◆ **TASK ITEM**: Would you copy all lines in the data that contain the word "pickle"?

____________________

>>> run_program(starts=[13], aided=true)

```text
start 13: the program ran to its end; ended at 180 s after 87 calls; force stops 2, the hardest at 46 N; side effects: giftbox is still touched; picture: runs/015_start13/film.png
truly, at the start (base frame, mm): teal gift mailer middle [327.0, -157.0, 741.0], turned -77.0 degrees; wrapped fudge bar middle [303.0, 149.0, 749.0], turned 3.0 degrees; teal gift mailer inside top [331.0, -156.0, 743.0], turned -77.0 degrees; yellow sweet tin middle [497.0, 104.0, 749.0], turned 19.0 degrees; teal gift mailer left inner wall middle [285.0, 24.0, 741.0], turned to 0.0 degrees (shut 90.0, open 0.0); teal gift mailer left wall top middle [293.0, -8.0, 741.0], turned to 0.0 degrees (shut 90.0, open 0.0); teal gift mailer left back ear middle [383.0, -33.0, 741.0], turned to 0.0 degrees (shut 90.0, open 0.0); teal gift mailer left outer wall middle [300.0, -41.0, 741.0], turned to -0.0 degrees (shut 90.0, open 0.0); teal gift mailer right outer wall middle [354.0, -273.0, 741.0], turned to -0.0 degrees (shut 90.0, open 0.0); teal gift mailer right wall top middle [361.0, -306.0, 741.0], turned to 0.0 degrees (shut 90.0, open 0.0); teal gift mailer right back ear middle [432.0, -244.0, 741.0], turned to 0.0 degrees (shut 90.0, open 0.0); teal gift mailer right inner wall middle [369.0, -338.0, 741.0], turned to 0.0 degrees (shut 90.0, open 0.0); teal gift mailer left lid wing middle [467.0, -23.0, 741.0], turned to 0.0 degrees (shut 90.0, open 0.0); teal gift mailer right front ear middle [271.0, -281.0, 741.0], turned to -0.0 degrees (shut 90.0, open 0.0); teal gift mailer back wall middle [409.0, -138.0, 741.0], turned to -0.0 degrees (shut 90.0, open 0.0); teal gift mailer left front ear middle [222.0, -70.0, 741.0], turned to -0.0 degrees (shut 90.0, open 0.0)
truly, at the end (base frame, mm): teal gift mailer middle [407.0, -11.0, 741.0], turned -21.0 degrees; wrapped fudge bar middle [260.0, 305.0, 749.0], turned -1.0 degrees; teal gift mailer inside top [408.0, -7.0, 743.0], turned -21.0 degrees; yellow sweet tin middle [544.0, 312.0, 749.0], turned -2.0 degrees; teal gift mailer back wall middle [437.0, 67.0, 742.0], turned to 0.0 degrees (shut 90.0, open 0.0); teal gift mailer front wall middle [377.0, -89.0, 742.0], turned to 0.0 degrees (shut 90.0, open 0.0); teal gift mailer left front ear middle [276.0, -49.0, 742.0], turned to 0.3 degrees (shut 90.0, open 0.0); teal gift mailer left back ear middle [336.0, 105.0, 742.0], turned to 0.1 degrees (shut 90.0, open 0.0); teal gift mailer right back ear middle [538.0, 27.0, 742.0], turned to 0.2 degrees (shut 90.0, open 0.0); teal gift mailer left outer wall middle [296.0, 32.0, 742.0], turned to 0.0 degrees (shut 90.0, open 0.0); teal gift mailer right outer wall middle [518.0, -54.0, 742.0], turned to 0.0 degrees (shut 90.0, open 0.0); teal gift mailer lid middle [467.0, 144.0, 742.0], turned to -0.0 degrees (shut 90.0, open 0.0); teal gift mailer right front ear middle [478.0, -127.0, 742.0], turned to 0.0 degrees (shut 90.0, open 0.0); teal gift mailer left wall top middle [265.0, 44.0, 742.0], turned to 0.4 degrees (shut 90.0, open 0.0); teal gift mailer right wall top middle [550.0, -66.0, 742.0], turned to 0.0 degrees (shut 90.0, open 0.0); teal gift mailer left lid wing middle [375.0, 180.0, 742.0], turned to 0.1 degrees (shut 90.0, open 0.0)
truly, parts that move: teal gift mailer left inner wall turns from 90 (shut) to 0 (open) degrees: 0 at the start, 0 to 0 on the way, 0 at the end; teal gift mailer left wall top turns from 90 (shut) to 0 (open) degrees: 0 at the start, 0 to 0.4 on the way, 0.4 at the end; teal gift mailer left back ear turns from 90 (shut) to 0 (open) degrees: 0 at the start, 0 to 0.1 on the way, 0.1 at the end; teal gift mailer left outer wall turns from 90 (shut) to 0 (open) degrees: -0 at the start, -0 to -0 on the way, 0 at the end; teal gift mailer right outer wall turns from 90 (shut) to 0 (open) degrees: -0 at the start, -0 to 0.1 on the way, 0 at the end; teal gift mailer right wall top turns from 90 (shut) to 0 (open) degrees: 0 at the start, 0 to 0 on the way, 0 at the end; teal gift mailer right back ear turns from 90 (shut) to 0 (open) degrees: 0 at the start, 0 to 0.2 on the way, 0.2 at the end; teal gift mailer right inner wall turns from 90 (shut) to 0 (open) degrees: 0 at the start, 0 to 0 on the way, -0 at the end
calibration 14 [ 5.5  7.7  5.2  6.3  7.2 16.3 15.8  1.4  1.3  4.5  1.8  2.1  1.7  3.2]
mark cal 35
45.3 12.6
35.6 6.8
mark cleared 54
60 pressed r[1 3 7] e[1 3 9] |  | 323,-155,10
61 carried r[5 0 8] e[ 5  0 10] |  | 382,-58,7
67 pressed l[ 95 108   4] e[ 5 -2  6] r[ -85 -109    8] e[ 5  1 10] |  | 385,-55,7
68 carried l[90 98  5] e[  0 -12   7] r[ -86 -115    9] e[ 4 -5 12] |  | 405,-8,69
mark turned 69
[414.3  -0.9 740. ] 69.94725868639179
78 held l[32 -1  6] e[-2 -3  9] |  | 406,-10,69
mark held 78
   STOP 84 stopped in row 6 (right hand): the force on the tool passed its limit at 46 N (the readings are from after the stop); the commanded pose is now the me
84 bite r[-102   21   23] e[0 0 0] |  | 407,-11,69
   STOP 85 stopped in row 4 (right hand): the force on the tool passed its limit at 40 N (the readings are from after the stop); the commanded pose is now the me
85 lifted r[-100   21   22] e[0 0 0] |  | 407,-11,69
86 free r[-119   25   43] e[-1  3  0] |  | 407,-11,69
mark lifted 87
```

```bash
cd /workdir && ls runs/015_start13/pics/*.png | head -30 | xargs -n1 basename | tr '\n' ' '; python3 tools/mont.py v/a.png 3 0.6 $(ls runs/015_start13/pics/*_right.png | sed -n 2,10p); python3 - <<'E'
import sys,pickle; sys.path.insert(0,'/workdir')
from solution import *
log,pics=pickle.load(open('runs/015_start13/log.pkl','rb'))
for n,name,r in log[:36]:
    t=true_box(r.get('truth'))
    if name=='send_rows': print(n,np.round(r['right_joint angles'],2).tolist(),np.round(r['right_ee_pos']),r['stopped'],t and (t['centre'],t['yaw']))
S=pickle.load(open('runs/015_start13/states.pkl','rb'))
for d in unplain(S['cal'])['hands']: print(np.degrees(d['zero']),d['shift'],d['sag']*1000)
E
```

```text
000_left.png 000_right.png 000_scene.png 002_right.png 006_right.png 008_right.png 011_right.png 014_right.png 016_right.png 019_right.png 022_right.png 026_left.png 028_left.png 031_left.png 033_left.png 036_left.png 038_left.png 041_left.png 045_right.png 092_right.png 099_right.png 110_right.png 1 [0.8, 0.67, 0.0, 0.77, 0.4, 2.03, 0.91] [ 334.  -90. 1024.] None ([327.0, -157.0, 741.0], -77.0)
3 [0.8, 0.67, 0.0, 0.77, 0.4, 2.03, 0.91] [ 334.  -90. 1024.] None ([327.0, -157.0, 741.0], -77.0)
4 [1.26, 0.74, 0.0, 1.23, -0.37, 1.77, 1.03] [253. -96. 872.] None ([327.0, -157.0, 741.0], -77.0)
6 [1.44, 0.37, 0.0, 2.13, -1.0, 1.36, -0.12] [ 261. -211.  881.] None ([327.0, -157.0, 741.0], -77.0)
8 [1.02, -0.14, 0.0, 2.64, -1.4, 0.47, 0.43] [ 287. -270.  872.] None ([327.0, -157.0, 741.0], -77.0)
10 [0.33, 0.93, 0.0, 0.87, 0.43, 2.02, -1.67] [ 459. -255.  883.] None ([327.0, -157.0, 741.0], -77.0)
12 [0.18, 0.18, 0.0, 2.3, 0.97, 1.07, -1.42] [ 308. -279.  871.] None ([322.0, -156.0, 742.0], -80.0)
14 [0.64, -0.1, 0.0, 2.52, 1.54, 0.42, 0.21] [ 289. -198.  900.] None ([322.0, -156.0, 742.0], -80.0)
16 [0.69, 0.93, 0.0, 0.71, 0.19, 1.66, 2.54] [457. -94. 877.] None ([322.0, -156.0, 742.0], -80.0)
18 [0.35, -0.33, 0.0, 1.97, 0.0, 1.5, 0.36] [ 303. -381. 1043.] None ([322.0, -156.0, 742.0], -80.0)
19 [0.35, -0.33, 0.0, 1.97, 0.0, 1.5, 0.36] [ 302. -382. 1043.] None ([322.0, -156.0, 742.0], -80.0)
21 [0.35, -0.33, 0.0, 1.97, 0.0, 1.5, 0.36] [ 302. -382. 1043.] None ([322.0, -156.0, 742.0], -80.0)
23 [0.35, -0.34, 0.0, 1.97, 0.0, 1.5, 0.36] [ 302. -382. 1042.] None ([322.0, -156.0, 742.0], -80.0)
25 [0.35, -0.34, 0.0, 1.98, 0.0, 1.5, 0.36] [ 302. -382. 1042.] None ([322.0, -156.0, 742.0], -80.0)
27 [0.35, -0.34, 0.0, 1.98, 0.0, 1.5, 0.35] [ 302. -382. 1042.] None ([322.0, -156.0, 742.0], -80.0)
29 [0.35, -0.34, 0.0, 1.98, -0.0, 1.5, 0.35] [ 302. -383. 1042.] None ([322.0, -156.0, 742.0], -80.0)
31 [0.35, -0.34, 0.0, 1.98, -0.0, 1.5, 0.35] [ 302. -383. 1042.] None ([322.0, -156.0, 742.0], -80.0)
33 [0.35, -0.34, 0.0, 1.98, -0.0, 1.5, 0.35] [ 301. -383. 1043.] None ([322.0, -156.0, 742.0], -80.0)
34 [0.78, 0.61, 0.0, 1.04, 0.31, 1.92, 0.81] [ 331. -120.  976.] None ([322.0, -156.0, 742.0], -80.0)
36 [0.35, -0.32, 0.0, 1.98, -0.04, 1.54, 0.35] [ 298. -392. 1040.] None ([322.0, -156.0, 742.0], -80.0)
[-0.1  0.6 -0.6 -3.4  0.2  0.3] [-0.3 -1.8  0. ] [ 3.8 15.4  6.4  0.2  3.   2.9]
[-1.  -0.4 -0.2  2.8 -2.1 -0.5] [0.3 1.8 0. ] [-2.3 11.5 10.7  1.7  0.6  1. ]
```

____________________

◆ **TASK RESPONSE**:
import sys,pickle; sys.path.insert(0,'/workdir')
log,pics=pickle.load(open('runs/015_start13/log.pkl','rb'))
S=pickle.load(open('runs/015_start13/states.pkl','rb'))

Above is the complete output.